For many who want to avoid filing for bankruptcy, or don't qualify for bankruptcy, debt settlement offers a viable solution. A lawyer may be able to negotiate with creditors to accept less than the outstanding balance (settle), to lower interest payments, or to extend the time in which to pay. This is typically done by the client paying monthly into a specialized trust account that will allow the availability of funds when the settlement agreement is reached with each individual creditor. Although a large portion of the total amount owed is paid to the creditors (typically in the range of 25 to 40 percent), bankruptcy can be avoided and the payments are much lower than the standard minimum currently owed. Debt settlement is mainly for those that either can't file bankruptcy because they don't qualify or their employer prohibits them from filing (i.e. security guard at a casino).
Additionally, for-profit companies solicit debtors with advertisements touting elimination of credit card debt for mere fractions of what is owed. However, USA Today reports that these companies frequently charge upfront fees and advise consumers to stop paying their bills. If the consumer feels that the company has not served his or her best interests during the debt settlement process, he or she has little recourse against the company.
Homeowners who are upside down on their mortgages may also wish to speak to an experienced debt relief attorney to negotiate lower mortgage payments through a loan modification or loan mod. A loan mod will typically reduce the interest rate charged on the home loan, which can greatly reduce mortgage payments. Loan mods almost always convert any non-fixed rate (ARM) loans into fixed rate loans and sometimes come with either a principal reduction or principal deferment due at the end of the loan.

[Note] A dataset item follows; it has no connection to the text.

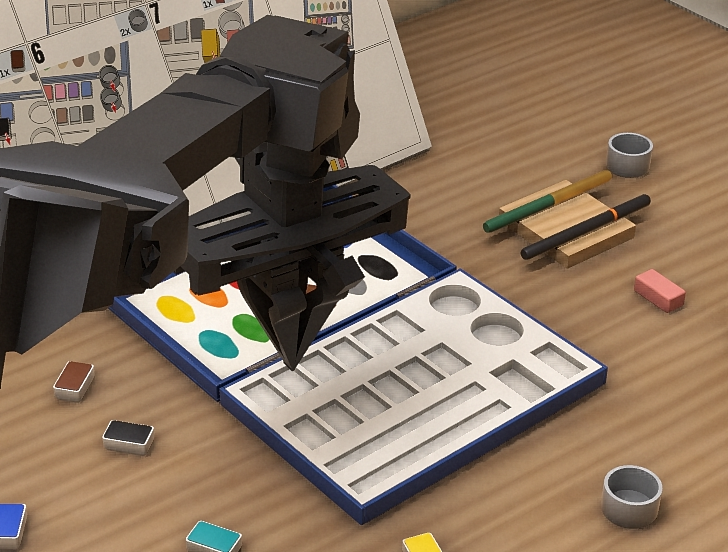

Much has been said, both good and bad, about the loan modification process. While some try to blame the attorneys that represent their clients in receiving a loan mod, much of the blame lies with the lenders who are so overloaded with loan modification requests, the process has bogged down to taking several months or even a year or longer. This is one especially good reason to hire a profession loan modification attorney who has experience and know-how in negotiating the very best loan modification possible.
A short sale occurs when the bank agrees to accept less than the full balance of the loan and essentially forgive the difference, freeing homeowners to sell at lower prices. A short sale costs nothing to the debtor as all fees are paid directly by the lender. The negotiations can sometimes even approve the debtor to receive funds through a cash-for-keys program. The goal of a short sale is to remove liability for any deficiency balance that results from taking the difference between the balance owed and the final sales price of the home. The lender releases the debtor from the mortgage, thereby preventing foreclosure.
Short sales are mainly for those that owe MUCH more than their home is worth and just want to be released from further liability to their home or mortgage balance. Another reason is if they were turned down for a loan mod. Unlike for-profit companies that offer similar services, an attorney who represents a client in debt settlement has a duty to work in the best interests of the client.
No matter the situation, the ultimate decision lies with the one facing the overpowering debt. By choosing an attorney that offers MULTIPLE options for relieving and/or removing that debt, consumers can start to reclaim their life again and stop worrying every time the phone rings or they check the mail.
Determining which debt reduction or elimination option involves careful consideration of all options. Speaking with a bankruptcy attorney about options empowers consumers to make educated decisions about their financial future.